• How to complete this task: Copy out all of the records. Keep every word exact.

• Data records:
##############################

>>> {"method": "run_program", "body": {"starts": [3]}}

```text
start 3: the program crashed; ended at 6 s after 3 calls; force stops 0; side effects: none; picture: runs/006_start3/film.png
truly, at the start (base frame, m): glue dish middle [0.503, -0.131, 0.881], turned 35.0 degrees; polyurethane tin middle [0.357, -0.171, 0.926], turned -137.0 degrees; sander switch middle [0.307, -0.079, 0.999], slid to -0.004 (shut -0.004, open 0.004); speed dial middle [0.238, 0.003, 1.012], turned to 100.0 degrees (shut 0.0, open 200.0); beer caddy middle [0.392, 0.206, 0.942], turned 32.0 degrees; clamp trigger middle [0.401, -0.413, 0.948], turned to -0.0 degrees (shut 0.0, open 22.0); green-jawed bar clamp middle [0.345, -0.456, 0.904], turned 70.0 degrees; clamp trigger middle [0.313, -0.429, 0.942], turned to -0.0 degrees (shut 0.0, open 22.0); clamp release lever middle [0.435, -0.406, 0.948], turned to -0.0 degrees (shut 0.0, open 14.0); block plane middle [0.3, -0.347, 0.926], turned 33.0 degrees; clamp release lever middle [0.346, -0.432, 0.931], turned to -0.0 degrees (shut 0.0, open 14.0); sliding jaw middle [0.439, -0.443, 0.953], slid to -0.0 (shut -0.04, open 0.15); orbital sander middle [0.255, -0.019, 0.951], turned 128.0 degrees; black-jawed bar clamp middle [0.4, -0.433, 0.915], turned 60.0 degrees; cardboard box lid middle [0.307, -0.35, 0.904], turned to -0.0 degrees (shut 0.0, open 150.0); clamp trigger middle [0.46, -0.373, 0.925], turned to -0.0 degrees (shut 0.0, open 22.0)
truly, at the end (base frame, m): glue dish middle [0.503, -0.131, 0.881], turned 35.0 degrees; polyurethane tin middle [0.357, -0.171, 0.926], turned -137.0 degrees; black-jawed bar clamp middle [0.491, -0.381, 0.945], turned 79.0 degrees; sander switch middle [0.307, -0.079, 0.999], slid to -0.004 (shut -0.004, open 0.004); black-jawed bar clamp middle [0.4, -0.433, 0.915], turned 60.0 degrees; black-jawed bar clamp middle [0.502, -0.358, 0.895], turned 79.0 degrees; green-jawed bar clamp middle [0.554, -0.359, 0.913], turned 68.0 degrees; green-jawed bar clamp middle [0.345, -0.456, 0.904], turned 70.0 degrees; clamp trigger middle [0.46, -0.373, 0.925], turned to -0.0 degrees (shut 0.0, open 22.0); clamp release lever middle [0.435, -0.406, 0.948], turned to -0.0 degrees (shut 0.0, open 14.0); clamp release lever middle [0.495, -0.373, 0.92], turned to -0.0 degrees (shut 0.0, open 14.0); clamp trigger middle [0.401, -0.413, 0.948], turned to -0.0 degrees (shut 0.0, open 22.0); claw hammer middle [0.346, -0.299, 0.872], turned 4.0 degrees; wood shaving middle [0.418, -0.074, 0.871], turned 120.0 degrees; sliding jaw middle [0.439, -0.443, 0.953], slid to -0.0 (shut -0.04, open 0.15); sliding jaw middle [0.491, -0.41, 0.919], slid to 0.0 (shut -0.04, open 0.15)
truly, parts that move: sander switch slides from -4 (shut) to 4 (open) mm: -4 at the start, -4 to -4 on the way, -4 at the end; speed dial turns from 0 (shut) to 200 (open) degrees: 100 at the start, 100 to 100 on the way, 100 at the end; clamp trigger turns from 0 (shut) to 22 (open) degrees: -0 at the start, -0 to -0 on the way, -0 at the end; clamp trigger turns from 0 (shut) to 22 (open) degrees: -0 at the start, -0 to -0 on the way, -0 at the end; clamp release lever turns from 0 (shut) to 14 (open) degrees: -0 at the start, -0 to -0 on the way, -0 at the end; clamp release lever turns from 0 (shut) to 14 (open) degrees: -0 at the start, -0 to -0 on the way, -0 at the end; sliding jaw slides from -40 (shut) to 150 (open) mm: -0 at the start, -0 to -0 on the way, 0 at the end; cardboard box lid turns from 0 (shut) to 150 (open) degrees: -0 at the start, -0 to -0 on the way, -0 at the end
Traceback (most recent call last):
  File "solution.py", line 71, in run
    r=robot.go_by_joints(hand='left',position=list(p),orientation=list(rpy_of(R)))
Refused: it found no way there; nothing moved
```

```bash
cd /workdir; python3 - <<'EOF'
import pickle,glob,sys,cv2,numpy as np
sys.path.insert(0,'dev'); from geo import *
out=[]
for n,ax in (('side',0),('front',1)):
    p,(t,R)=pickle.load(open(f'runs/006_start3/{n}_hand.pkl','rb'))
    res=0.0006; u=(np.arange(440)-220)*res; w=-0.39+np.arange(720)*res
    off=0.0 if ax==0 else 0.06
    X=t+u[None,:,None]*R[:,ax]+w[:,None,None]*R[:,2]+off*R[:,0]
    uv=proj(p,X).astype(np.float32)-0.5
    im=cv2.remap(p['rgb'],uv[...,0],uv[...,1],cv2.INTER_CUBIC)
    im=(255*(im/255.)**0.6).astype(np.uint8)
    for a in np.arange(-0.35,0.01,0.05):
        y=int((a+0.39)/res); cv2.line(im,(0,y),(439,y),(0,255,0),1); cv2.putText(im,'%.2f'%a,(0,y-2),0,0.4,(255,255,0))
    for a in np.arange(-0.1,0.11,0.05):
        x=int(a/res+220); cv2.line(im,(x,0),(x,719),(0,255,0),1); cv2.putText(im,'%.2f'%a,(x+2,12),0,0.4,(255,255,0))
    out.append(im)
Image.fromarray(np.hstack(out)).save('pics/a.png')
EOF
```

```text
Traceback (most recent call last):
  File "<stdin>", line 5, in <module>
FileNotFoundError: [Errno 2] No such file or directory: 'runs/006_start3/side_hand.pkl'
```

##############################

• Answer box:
>>> {"method": "run_program", "body": {"starts": [3]}}

```text
start 3: the program crashed; ended at 6 s after 3 calls; force stops 0; side effects: none; picture: runs/006_start3/film.png
truly, at the start (base frame, m): glue dish middle [0.503, -0.131, 0.881], turned 35.0 degrees; polyurethane tin middle [0.357, -0.171, 0.926], turned -137.0 degrees; sander switch middle [0.307, -0.079, 0.999], slid to -0.004 (shut -0.004, open 0.004); speed dial middle [0.238, 0.003, 1.012], turned to 100.0 degrees (shut 0.0, open 200.0); beer caddy middle [0.392, 0.206, 0.942], turned 32.0 degrees; clamp trigger middle [0.401, -0.413, 0.948], turned to -0.0 degrees (shut 0.0, open 22.0); green-jawed bar clamp middle [0.345, -0.456, 0.904], turned 70.0 degrees; clamp trigger middle [0.313, -0.429, 0.942], turned to -0.0 degrees (shut 0.0, open 22.0); clamp release lever middle [0.435, -0.406, 0.948], turned to -0.0 degrees (shut 0.0, open 14.0); block plane middle [0.3, -0.347, 0.926], turned 33.0 degrees; clamp release lever middle [0.346, -0.432, 0.931], turned to -0.0 degrees (shut 0.0, open 14.0); sliding jaw middle [0.439, -0.443, 0.953], slid to -0.0 (shut -0.04, open 0.15); orbital sander middle [0.255, -0.019, 0.951], turned 128.0 degrees; black-jawed bar clamp middle [0.4, -0.433, 0.915], turned 60.0 degrees; cardboard box lid middle [0.307, -0.35, 0.904], turned to -0.0 degrees (shut 0.0, open 150.0); clamp trigger middle [0.46, -0.373, 0.925], turned to -0.0 degrees (shut 0.0, open 22.0)
truly, at the end (base frame, m): glue dish middle [0.503, -0.131, 0.881], turned 35.0 degrees; polyurethane tin middle [0.357, -0.171, 0.926], turned -137.0 degrees; black-jawed bar clamp middle [0.491, -0.381, 0.945], turned 79.0 degrees; sander switch middle [0.307, -0.079, 0.999], slid to -0.004 (shut -0.004, open 0.004); black-jawed bar clamp middle [0.4, -0.433, 0.915], turned 60.0 degrees; black-jawed bar clamp middle [0.502, -0.358, 0.895], turned 79.0 degrees; green-jawed bar clamp middle [0.554, -0.359, 0.913], turned 68.0 degrees; green-jawed bar clamp middle [0.345, -0.456, 0.904], turned 70.0 degrees; clamp trigger middle [0.46, -0.373, 0.925], turned to -0.0 degrees (shut 0.0, open 22.0); clamp release lever middle [0.435, -0.406, 0.948], turned to -0.0 degrees (shut 0.0, open 14.0); clamp release lever middle [0.495, -0.373, 0.92], turned to -0.0 degrees (shut 0.0, open 14.0); clamp trigger middle [0.401, -0.413, 0.948], turned to -0.0 degrees (shut 0.0, open 22.0); claw hammer middle [0.346, -0.299, 0.872], turned 4.0 degrees; wood shaving middle [0.418, -0.074, 0.871], turned 120.0 degrees; sliding jaw middle [0.439, -0.443, 0.953], slid to -0.0 (shut -0.04, open 0.15); sliding jaw middle [0.491, -0.41, 0.919], slid to 0.0 (shut -0.04, open 0.15)
truly, parts that move: sander switch slides from -4 (shut) to 4 (open) mm: -4 at the start, -4 to -4 on the way, -4 at the end; speed dial turns from 0 (shut) to 200 (open) degrees: 100 at the start, 100 to 100 on the way, 100 at the end; clamp trigger turns from 0 (shut) to 22 (open) degrees: -0 at the start, -0 to -0 on the way, -0 at the end; clamp trigger turns from 0 (shut) to 22 (open) degrees: -0 at the start, -0 to -0 on the way, -0 at the end; clamp release lever turns from 0 (shut) to 14 (open) degrees: -0 at the start, -0 to -0 on the way, -0 at the end; clamp release lever turns from 0 (shut) to 14 (open) degrees: -0 at the start, -0 to -0 on the way, -0 at the end; sliding jaw slides from -40 (shut) to 150 (open) mm: -0 at the start, -0 to -0 on the way, 0 at the end; cardboard box lid turns from 0 (shut) to 150 (open) degrees: -0 at the start, -0 to -0 on the way, -0 at the end
Traceback (most recent call last):
  File "solution.py", line 71, in run
    r=robot.go_by_joints(hand='left',position=list(p),orientation=list(rpy_of(R)))
Refused: it found no way there; nothing moved
```

```bash
cd /workdir; python3 - <<'EOF'
import pickle,glob,sys,cv2,numpy as np
sys.path.insert(0,'dev'); from geo import *
out=[]
for n,ax in (('side',0),('front',1)):
    p,(t,R)=pickle.load(open(f'runs/006_start3/{n}_hand.pkl','rb'))
    res=0.0006; u=(np.arange(440)-220)*res; w=-0.39+np.arange(720)*res
    off=0.0 if ax==0 else 0.06
    X=t+u[None,:,None]*R[:,ax]+w[:,None,None]*R[:,2]+off*R[:,0]
    uv=proj(p,X).astype(np.float32)-0.5
    im=cv2.remap(p['rgb'],uv[...,0],uv[...,1],cv2.INTER_CUBIC)
    im=(255*(im/255.)**0.6).astype(np.uint8)
    for a in np.arange(-0.35,0.01,0.05):
        y=int((a+0.39)/res); cv2.line(im,(0,y),(439,y),(0,255,0),1); cv2.putText(im,'%.2f'%a,(0,y-2),0,0.4,(255,255,0))
    for a in np.arange(-0.1,0.11,0.05):
        x=int(a/res+220); cv2.line(im,(x,0),(x,719),(0,255,0),1); cv2.putText(im,'%.2f'%a,(x+2,12),0,0.4,(255,255,0))
    out.append(im)
Image.fromarray(np.hstack(out)).save('pics/a.png')
EOF
```

```text
Traceback (most recent call last):
  File "<stdin>", line 5, in <module>
FileNotFoundError: [Errno 2] No such file or directory: 'runs/006_start3/side_hand.pkl'
```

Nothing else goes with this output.